College for study of Asian societies

RCL
The French School of the Far East (École française d'Extrême-Orient, /fr/; also translated as The French School of Asian Studies), abbreviated EFEO, is an associated college of PSL University dedicated to the study of Asian societies. It was founded on 20 January 1900 with headquarters in Hanoi in what was then the Tonkin protectorate of French Indochina. After the independence of Vietnam, its headquarters were transferred to Phnom Penh in 1957, and subsequently to Paris in 1975. Its main fields of research are archaeology, philology and the study of modern Asian societies. Since 1907, the EFEO has been in charge of conservation work at the archeological site of Angkor.

Original headquarters in Hanoi, now National Museum of Vietnamese History

Paul Mus was a member of EFEO since 1927, and "returned to Hanoi in 1927 as a secretary and librarian with the Research Institute of the French School of the Far East until 1940."

== EFEO romanization system ==

A romanization system for Mandarin was developed by the EFEO. It shares a few similarities with Wade-Giles and Hanyu Pinyin. In modern times, it has been superseded by Hanyu Pinyin.
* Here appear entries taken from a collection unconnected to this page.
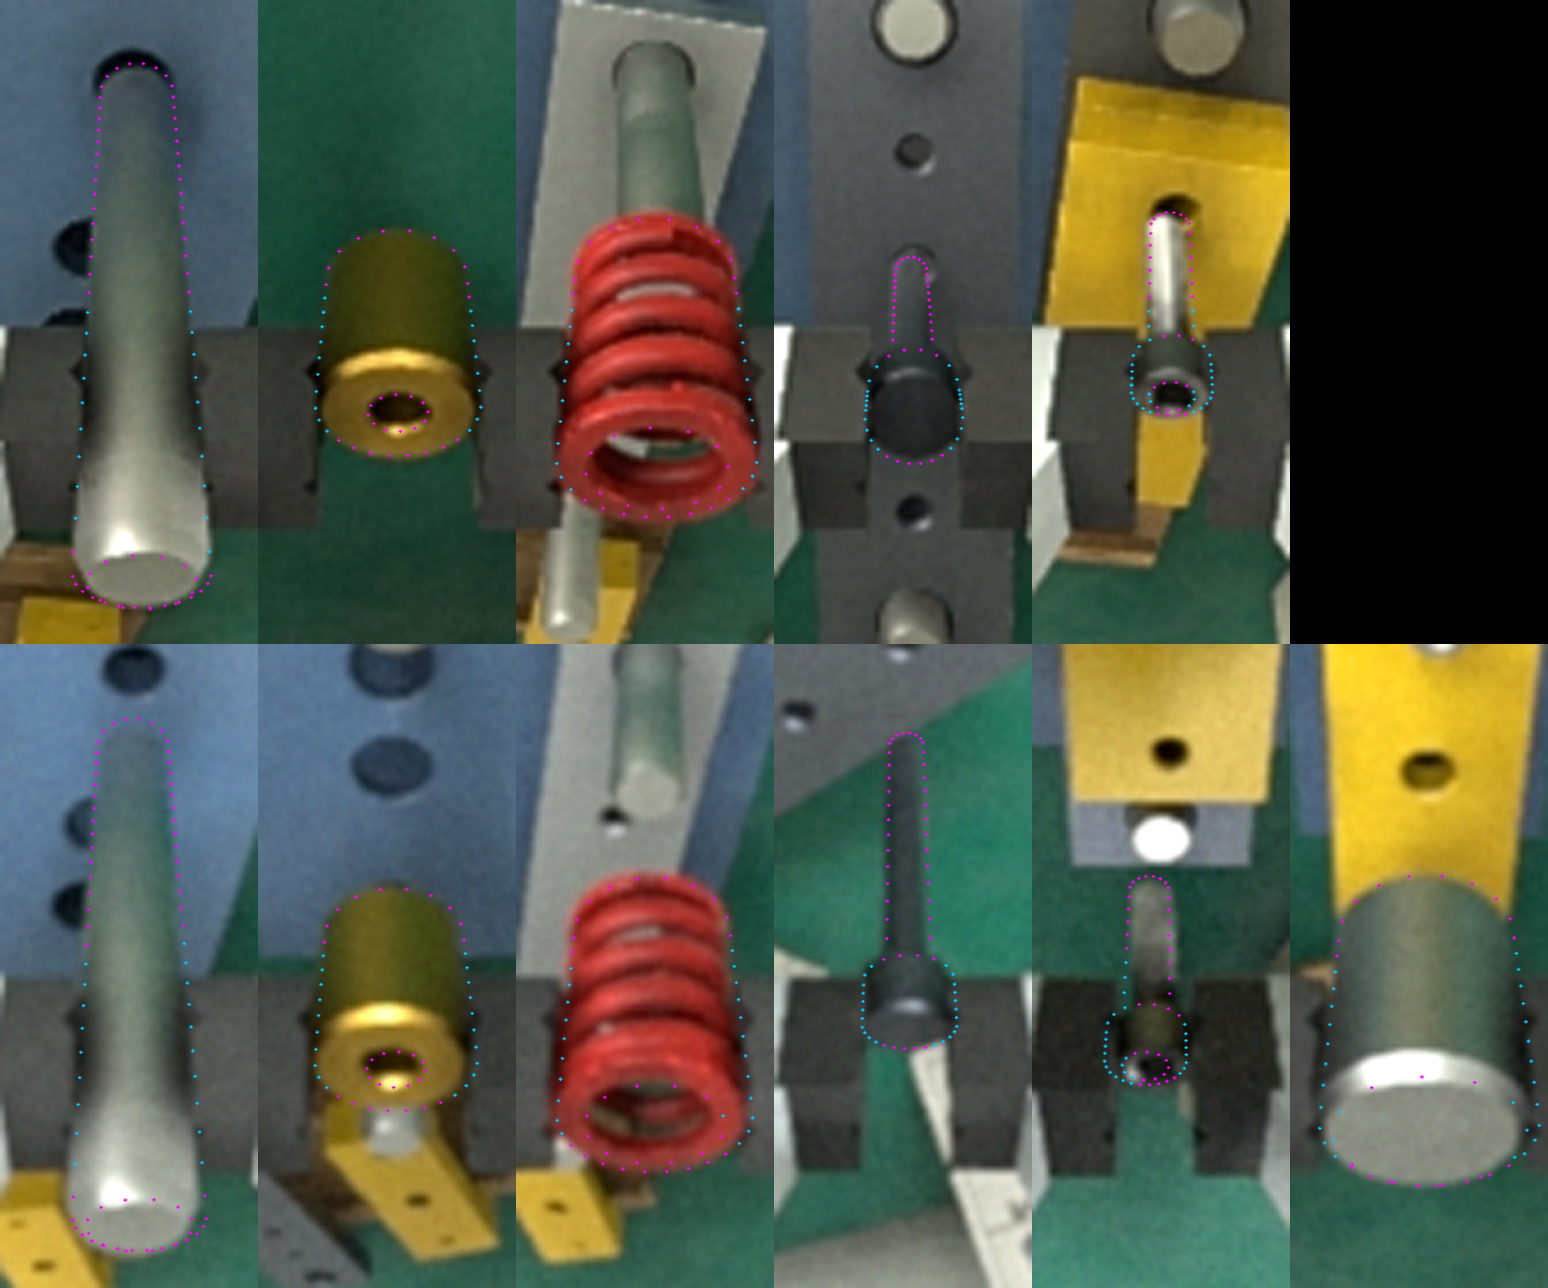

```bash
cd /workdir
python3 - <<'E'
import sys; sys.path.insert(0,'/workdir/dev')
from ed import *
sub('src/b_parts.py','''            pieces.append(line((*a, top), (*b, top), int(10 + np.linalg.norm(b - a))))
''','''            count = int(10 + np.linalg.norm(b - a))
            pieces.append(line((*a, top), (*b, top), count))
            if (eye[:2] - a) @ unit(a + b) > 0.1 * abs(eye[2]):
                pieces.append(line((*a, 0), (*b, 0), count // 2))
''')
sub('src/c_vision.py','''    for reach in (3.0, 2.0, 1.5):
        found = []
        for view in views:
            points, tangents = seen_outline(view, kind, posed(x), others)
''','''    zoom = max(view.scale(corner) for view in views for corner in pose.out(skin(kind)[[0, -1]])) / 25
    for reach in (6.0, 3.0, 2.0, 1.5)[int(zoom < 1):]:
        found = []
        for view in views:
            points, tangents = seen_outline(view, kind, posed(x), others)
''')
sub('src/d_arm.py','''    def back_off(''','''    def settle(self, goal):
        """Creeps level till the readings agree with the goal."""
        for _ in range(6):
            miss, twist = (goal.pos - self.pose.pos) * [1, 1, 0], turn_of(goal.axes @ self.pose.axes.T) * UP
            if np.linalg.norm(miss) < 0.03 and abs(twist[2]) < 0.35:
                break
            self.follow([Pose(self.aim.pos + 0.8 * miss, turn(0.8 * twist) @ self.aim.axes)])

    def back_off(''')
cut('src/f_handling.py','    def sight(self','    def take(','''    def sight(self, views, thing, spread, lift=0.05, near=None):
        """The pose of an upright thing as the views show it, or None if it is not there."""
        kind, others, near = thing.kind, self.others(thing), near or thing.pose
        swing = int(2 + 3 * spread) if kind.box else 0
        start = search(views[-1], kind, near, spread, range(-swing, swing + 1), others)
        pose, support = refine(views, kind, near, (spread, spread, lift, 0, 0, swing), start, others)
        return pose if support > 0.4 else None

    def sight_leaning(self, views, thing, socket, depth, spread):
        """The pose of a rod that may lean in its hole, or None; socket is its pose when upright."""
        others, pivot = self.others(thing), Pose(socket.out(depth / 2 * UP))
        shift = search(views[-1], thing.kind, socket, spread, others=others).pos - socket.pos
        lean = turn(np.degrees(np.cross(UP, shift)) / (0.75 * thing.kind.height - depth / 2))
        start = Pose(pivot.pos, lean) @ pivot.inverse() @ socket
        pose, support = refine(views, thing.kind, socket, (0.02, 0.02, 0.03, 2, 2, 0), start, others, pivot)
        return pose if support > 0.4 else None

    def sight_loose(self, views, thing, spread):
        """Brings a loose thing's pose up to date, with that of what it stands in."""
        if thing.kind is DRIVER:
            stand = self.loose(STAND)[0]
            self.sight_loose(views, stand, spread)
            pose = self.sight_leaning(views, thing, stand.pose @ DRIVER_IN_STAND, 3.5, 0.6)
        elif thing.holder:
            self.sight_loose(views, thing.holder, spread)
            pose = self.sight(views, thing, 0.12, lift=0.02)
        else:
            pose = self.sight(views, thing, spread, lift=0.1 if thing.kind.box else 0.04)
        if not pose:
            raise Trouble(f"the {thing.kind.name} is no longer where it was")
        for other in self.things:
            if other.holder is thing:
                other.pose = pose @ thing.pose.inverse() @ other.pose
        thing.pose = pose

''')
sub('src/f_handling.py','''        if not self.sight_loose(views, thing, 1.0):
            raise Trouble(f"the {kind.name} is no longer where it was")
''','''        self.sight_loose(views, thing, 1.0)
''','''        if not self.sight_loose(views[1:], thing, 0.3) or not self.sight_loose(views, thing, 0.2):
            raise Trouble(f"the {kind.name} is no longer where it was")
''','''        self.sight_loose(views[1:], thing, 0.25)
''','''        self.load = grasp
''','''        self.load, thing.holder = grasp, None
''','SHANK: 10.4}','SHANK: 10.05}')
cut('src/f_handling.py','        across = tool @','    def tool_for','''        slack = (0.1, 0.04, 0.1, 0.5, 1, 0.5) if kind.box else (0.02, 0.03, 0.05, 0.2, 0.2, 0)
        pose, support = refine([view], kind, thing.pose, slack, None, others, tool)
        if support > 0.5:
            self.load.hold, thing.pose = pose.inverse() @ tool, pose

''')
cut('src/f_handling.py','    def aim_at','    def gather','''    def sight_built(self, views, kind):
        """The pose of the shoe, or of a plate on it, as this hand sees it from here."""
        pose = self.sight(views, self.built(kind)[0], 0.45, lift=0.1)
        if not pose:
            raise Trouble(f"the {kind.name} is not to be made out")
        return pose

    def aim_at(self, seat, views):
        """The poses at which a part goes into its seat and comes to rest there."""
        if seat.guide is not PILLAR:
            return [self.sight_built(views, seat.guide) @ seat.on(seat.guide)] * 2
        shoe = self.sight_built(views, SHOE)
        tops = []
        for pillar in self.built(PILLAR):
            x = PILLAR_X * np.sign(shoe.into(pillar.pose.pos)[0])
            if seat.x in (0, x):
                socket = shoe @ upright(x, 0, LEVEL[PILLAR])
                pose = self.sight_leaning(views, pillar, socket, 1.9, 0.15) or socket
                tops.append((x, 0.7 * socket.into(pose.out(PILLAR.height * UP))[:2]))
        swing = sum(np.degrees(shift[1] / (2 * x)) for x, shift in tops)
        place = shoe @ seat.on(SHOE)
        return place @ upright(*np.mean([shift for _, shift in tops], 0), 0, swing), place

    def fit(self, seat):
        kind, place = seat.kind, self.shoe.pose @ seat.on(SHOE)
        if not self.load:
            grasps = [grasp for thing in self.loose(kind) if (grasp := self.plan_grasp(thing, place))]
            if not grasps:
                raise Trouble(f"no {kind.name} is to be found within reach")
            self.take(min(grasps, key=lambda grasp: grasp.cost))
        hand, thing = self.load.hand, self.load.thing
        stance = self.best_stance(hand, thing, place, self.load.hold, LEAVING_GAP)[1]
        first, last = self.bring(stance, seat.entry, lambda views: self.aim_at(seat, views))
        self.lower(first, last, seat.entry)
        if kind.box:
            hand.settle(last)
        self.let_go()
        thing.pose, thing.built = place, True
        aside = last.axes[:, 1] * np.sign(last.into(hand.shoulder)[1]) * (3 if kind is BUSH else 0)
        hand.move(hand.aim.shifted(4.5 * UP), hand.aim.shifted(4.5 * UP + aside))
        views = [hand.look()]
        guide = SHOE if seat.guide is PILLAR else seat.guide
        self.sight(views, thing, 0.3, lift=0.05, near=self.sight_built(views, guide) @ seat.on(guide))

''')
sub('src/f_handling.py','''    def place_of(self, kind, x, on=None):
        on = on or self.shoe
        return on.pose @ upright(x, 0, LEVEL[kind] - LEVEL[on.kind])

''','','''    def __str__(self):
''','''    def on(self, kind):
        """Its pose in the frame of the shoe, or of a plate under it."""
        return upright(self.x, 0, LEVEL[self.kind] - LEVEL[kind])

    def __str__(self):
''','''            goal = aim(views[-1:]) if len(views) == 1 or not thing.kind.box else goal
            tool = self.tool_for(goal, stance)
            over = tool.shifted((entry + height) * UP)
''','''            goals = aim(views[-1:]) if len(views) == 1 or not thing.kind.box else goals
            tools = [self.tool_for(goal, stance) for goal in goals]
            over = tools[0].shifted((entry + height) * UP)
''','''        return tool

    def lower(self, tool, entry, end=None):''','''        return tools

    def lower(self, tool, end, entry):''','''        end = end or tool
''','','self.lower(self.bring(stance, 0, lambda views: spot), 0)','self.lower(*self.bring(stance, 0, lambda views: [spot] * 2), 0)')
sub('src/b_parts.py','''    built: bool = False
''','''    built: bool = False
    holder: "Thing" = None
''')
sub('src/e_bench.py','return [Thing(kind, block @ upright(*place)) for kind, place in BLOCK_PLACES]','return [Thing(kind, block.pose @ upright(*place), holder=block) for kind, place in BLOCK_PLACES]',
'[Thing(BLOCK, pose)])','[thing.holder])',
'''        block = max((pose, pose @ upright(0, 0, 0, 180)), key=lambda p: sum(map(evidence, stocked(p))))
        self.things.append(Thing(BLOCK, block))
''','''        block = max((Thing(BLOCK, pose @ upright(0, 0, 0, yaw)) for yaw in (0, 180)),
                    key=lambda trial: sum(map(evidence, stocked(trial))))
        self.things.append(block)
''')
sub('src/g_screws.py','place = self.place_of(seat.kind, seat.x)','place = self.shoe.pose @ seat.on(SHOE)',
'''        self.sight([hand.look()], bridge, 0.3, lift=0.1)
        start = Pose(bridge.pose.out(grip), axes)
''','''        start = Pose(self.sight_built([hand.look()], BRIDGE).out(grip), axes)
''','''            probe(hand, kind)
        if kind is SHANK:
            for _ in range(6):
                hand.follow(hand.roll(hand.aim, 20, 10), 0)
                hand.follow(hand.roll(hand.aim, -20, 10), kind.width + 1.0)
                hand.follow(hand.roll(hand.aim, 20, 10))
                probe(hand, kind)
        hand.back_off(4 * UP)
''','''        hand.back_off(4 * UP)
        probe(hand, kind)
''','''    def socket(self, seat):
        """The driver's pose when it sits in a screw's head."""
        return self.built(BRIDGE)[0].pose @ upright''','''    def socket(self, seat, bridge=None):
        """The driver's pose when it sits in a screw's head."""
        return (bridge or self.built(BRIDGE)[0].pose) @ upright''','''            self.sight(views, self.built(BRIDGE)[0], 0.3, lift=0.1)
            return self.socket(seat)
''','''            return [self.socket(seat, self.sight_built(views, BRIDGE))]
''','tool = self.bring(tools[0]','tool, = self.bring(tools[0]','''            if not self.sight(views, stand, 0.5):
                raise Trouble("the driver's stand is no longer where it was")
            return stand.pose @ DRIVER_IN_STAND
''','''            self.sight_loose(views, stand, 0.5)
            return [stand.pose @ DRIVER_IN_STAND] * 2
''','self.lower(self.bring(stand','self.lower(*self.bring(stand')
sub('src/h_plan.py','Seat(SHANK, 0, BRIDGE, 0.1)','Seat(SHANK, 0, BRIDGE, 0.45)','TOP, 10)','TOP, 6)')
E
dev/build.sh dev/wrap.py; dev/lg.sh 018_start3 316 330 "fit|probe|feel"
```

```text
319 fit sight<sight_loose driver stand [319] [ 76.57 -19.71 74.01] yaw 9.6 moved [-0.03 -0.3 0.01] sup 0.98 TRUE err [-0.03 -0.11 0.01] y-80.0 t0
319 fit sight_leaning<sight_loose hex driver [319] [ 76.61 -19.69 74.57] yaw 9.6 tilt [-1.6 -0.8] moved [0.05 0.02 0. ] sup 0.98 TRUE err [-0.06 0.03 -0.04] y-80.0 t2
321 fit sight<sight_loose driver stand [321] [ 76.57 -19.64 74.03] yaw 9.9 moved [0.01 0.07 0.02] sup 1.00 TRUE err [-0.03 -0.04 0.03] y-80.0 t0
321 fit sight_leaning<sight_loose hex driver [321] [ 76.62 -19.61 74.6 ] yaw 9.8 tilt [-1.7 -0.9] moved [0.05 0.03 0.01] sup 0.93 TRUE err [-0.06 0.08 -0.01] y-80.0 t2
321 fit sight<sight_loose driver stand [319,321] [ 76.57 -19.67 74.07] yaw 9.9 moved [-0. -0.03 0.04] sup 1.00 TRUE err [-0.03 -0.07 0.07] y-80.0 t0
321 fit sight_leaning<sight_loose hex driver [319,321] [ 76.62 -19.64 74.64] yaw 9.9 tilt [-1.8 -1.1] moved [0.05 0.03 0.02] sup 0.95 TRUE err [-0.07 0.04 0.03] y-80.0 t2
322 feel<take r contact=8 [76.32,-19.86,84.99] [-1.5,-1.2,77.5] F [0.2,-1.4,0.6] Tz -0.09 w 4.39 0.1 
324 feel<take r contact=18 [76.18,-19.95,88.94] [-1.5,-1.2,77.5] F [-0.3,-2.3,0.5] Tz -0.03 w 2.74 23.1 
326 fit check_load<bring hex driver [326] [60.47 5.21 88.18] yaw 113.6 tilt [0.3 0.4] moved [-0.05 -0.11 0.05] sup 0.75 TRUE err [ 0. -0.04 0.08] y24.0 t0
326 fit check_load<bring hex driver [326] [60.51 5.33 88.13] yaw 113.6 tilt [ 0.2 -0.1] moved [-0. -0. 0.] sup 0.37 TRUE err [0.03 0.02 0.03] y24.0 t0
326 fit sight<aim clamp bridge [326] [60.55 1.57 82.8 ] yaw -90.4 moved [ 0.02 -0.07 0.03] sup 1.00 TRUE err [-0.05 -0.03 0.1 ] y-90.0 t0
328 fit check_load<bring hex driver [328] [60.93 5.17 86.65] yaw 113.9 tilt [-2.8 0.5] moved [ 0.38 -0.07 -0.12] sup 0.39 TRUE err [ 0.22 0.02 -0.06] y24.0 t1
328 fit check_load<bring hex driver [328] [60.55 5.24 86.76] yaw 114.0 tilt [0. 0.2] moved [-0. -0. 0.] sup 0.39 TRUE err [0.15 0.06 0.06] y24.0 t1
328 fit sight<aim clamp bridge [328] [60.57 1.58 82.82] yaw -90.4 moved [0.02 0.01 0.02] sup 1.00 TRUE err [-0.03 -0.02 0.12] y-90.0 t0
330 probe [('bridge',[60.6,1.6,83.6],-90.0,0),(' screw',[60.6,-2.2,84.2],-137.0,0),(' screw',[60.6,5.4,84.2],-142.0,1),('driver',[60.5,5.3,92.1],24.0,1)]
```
The differences between the three romanization systems are shown in the following table:

| IPA | EFEO | WG | Pinyin |
|---|---|---|---|
| p | p | p | b |
| pʰ | p' | p' | p |
| t | t | t | d |
| tʰ | t' | t' | t |
| k | k | k | g |
| kʰ | k' | k' | k |
| ts | ts | ts | z |
| tsʰ | ts' | ts' | c |
| tʂ | tch | ch | zh |
| tʂʰ | tch' | ch' | ch |
| tɕ | k/ts | ch | j |
| tɕʰ | k'/ts' | ch' | q |
| ɕ | s/h | hs | x |
| w | ou/w | w | w |
| j | i/y | y | y |
| ɤ | ö/é | o/ê | e |
| ɚ | eul | êrh | er |
| ɹ̩ | eu | û | i |
| ɻ̩ | e | ih | i |
| y | u | ü | ü/u |
| u | ou | u | u |
| ən | en | ên | en |
| əŋ | eng | êng | eng |
| ie | ie | ieh | ie |
| ioʊ | ieou/iou | iu | iu |
| iɛn | ien | ien | ian |
| uo | ouo | o/uo | o/uo |
| uaɪ | ouai | uai | uai |
| ueɪ | ouei | ui | ui |
| uan | ouan | uan | uan |
| uən | ouen | un | un |
| ye | iue | üeh | üe/ue |
| io | io |  | üe/ue |
| yɛn | iuen | üan | üan/uan |
| yn | iun | ün | ün/un |
| iʊŋ | ioung | iung | iong |

==Directors==
- 1900: Louis Finot
- 1905: Alfred Foucher
- 1908: Claude-Eugène Maitre
- 1920: Louis Finot
- 1926: Léonard Aurousseau
- 1929: George Cœdès
- 1947: Paul Lévy
- 1950: Louis Malleret
- 1956: Jean Filliozat
- 1977: François Gros
- 1989: Léon Vandermeersch
- 1993: Denys Lombard
- 1998: Jean-Pierre Drège
- 2004: Franciscus Verellen
- 2014: Yves Goudineau
- 2018: Christophe Marquet
- 2022: Nicolas Fiévé

== Publications ==
The catalog of EFEO Publications, some 600 titles, includes works on a wide range of disciplines in the humanities and social sciences (archaeology, history, anthropology, literature, philology, etc.), centered on Asia, from India to Japan. These publications are directed at specialists and a wider public interested in Asian civilizations and societies.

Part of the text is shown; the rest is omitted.